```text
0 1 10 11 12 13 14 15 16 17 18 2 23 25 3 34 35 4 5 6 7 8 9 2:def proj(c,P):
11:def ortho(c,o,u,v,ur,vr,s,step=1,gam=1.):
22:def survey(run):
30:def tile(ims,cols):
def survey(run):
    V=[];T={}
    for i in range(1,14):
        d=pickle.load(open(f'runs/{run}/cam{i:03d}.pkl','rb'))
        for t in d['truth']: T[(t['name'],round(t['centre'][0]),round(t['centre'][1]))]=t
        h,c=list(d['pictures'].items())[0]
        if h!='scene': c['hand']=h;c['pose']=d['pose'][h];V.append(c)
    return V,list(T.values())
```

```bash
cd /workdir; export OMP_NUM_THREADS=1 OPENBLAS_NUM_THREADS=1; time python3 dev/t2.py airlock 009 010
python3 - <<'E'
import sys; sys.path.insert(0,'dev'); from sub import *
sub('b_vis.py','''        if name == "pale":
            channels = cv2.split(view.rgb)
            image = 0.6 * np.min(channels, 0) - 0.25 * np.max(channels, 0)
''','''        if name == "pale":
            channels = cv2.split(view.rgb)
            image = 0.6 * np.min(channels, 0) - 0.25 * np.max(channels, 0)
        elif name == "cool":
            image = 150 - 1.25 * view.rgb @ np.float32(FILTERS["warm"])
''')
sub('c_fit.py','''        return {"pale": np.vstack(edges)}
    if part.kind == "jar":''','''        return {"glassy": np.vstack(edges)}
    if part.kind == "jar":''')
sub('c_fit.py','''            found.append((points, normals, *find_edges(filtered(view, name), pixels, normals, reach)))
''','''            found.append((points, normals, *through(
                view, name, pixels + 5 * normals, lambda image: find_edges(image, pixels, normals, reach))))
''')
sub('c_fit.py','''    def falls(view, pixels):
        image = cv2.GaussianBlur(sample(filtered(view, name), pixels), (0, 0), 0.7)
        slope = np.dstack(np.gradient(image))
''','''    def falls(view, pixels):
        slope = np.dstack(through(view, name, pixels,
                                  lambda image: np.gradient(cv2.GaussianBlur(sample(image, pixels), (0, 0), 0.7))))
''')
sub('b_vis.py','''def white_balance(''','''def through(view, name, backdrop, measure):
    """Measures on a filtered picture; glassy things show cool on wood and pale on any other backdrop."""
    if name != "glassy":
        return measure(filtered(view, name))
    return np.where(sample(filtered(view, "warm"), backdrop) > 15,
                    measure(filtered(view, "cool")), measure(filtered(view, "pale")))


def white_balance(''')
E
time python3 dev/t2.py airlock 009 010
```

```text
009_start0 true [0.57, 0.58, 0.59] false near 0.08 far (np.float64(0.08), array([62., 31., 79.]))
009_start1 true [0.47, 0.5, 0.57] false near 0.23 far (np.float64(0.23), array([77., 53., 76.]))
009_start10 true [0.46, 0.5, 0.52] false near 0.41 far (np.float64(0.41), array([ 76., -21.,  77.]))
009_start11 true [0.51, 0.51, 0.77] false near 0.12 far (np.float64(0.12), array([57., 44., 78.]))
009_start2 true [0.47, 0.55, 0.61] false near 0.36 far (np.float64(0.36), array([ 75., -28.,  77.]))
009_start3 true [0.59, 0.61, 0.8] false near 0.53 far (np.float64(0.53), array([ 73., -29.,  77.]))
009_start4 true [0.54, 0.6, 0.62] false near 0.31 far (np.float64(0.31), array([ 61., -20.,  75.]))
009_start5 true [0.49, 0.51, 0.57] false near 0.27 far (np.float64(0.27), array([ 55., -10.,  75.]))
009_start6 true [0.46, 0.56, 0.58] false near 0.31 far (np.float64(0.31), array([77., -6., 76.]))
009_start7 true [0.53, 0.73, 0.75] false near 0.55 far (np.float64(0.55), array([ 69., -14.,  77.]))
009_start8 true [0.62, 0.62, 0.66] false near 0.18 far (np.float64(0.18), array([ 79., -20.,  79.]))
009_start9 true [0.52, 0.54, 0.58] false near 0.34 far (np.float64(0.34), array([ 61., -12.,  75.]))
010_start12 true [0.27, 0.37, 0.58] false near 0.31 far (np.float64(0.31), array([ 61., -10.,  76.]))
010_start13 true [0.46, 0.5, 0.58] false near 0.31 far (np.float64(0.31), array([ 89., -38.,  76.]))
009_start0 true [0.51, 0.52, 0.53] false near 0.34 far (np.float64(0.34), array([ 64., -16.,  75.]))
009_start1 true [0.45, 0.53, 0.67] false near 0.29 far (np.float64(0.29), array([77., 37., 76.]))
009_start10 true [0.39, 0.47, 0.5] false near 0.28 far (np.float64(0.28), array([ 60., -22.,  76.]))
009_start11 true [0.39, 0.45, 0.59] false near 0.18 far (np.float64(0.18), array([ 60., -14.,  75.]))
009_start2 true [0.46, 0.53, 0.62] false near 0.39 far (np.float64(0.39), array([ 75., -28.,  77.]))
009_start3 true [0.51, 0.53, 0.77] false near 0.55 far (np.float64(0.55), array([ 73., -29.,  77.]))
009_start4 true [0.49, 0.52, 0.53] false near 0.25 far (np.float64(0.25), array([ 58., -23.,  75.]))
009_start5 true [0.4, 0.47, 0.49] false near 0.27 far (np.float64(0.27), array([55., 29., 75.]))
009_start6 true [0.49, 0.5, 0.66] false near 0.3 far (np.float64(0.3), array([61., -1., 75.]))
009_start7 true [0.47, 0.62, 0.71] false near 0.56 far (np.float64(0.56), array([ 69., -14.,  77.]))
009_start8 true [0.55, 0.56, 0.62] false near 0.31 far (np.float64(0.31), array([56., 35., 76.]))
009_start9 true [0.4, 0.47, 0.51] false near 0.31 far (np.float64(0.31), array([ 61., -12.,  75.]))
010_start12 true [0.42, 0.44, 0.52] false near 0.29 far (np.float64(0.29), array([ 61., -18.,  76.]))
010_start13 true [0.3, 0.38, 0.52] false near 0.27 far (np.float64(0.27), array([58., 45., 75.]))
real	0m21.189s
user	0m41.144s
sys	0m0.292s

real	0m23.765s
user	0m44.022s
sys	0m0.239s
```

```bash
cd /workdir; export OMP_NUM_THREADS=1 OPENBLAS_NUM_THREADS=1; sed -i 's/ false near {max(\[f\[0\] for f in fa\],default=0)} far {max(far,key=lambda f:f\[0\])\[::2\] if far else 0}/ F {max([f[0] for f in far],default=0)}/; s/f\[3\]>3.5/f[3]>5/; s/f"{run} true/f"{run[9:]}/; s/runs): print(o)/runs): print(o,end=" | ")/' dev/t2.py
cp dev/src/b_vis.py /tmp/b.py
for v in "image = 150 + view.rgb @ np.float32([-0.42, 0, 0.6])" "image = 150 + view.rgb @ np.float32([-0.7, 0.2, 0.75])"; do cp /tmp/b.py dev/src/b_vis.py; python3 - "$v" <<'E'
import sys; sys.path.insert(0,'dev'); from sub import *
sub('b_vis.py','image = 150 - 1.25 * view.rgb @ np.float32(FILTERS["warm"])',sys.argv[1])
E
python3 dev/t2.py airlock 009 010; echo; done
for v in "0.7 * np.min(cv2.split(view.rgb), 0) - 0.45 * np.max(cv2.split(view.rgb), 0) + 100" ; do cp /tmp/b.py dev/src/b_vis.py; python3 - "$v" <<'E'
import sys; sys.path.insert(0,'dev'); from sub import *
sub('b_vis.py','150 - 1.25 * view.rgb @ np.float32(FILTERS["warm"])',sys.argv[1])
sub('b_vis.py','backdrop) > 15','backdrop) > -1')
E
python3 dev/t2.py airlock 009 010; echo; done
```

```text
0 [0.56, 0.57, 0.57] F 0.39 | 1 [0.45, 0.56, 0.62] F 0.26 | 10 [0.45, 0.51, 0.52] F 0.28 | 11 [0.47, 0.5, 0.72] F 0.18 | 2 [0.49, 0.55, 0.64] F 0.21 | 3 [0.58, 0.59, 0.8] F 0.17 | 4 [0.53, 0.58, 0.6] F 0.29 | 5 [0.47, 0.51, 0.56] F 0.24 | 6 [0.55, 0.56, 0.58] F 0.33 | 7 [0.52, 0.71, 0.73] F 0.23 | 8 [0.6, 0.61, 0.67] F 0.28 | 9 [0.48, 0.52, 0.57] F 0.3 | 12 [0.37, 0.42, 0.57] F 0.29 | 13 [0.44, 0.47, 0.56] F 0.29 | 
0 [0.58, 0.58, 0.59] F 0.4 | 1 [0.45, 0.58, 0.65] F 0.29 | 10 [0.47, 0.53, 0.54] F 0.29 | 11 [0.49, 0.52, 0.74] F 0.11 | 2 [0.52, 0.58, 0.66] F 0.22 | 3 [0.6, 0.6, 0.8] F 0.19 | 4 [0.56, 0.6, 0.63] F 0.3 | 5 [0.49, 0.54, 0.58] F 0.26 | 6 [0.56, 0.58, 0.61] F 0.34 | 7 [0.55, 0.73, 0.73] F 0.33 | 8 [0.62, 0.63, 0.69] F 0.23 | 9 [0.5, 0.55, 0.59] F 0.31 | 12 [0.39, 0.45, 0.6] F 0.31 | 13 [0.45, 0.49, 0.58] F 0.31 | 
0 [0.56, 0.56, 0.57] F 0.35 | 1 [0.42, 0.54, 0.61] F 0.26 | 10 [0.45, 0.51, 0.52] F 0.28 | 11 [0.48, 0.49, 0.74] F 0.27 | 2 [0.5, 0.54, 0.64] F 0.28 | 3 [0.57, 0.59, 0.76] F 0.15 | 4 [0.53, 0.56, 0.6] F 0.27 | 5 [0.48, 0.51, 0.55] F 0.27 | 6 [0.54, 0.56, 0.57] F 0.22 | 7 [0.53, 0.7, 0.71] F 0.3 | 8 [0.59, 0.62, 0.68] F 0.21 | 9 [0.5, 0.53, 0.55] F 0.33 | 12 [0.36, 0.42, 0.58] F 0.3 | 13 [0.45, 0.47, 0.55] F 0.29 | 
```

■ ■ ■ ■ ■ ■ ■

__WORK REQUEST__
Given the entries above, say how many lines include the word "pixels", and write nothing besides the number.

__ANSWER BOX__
7